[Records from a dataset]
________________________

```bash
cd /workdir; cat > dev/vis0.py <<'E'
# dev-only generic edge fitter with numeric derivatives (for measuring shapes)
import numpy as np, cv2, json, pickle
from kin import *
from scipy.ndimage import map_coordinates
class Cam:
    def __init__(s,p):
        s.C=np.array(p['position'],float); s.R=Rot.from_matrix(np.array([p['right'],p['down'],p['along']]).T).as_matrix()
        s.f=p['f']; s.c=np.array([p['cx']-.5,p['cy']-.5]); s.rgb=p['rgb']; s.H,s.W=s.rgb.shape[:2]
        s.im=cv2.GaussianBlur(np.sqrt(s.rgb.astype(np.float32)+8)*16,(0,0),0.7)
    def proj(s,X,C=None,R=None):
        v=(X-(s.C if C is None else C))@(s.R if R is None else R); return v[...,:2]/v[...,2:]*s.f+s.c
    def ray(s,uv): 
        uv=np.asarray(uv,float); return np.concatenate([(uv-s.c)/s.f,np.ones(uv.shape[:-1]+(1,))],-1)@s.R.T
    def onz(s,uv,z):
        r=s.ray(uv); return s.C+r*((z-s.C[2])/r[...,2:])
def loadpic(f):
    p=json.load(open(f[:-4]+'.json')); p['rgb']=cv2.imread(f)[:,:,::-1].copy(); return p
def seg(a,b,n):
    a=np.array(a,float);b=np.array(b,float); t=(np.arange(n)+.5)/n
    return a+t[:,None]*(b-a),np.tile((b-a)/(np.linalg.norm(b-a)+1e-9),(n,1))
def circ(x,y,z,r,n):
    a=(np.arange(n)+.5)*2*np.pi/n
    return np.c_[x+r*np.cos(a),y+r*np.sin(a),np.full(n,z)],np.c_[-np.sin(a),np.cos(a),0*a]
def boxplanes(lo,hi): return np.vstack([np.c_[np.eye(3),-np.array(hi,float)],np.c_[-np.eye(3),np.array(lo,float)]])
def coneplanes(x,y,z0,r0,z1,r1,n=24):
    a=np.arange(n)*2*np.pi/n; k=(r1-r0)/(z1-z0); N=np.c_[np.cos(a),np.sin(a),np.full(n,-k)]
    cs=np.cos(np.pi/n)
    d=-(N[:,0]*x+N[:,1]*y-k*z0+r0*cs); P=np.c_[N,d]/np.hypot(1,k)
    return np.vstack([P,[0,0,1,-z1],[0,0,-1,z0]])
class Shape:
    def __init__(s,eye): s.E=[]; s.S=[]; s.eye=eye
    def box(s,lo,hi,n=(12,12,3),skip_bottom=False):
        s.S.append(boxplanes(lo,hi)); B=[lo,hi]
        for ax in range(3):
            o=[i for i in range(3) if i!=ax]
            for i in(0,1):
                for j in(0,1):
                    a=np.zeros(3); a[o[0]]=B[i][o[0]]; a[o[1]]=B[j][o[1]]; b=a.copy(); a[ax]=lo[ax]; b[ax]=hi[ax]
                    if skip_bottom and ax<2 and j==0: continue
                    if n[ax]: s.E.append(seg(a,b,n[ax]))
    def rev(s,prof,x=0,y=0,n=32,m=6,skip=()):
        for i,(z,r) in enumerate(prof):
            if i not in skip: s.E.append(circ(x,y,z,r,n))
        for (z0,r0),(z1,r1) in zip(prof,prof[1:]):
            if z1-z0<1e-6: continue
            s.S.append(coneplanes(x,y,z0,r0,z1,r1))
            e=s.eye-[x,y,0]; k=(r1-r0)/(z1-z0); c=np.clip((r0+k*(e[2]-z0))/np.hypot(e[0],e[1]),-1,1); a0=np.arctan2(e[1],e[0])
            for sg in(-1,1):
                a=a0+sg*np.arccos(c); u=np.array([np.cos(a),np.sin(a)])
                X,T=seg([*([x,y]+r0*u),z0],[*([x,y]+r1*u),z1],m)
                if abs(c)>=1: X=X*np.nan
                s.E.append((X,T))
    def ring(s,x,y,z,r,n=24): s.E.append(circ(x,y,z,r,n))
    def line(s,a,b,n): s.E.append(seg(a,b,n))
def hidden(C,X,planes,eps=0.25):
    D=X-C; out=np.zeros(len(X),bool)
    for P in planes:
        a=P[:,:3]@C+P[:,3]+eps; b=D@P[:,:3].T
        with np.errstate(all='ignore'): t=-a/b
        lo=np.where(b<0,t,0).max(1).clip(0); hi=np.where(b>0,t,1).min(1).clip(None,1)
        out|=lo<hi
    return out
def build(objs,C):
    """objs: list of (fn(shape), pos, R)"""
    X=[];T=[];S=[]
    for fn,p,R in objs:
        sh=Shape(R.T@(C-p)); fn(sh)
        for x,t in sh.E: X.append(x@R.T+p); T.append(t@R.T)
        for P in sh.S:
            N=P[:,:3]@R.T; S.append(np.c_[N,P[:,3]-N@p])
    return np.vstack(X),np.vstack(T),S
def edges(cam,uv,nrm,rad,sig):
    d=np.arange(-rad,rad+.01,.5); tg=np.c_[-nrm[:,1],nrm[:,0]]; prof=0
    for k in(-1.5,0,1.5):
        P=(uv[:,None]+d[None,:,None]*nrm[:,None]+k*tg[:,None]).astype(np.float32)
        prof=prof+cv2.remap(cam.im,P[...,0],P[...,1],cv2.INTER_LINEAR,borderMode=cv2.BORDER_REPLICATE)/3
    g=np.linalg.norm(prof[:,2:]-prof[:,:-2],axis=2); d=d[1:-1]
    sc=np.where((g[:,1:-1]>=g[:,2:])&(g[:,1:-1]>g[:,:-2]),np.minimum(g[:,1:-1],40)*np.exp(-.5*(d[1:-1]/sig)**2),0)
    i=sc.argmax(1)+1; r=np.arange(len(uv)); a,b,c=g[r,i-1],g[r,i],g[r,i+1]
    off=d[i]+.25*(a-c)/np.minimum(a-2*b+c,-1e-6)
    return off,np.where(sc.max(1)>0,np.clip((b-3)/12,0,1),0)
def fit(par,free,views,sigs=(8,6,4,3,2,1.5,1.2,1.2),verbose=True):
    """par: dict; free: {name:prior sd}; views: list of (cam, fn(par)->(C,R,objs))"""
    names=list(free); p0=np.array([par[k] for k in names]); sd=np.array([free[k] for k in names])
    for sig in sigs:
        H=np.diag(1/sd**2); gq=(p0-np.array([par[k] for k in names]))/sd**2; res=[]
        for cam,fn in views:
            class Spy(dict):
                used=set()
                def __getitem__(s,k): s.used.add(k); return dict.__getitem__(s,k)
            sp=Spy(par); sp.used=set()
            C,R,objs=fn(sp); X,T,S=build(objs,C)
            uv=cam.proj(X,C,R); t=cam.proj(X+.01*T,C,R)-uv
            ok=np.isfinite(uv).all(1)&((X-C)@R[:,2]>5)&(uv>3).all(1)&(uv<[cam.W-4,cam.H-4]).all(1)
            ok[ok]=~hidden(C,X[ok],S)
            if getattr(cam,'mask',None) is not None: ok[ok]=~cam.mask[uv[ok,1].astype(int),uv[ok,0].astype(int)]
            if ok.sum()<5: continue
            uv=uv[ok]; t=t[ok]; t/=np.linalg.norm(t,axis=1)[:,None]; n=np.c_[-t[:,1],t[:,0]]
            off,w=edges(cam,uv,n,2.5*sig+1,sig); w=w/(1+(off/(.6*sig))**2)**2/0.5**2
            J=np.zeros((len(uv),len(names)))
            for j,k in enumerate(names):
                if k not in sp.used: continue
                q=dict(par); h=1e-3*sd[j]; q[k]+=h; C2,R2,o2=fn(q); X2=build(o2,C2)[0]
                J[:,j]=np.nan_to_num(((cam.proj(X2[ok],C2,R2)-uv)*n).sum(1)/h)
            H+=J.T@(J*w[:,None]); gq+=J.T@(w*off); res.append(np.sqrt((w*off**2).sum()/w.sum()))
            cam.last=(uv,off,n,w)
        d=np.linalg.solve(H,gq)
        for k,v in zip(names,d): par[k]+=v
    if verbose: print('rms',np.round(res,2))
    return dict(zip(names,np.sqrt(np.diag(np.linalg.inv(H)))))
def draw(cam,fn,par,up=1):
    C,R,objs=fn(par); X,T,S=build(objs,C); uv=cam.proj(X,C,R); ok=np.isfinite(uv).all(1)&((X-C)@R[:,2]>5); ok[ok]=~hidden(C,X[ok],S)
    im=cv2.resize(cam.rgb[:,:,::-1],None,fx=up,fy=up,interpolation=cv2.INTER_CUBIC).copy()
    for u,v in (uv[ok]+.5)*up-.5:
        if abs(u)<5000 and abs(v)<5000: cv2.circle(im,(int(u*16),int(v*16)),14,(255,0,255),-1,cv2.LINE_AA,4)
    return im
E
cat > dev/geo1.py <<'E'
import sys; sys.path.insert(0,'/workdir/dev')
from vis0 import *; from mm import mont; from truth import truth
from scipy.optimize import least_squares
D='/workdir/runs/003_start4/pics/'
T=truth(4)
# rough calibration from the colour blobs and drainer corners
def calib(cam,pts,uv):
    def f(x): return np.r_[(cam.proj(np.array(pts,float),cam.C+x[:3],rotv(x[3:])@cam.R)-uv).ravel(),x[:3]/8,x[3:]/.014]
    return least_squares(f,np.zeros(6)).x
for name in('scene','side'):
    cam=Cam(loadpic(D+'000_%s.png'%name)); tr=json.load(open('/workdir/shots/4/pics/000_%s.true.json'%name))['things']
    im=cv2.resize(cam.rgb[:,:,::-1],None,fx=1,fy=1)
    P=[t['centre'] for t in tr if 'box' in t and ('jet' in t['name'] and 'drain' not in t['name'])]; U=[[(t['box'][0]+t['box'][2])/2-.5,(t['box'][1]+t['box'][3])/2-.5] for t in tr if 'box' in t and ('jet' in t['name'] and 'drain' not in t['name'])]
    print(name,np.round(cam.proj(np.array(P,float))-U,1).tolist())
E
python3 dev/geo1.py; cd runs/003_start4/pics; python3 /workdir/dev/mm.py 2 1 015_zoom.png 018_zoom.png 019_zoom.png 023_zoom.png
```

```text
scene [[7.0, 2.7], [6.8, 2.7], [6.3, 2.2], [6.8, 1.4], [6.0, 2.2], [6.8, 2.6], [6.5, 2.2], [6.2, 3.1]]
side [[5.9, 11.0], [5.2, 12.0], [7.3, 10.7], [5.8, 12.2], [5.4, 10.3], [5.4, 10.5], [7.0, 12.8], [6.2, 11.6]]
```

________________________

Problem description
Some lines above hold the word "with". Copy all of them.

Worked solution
# dev-only generic edge fitter with numeric derivatives (for measuring shapes)
        with np.errstate(all='ignore'): t=-a/b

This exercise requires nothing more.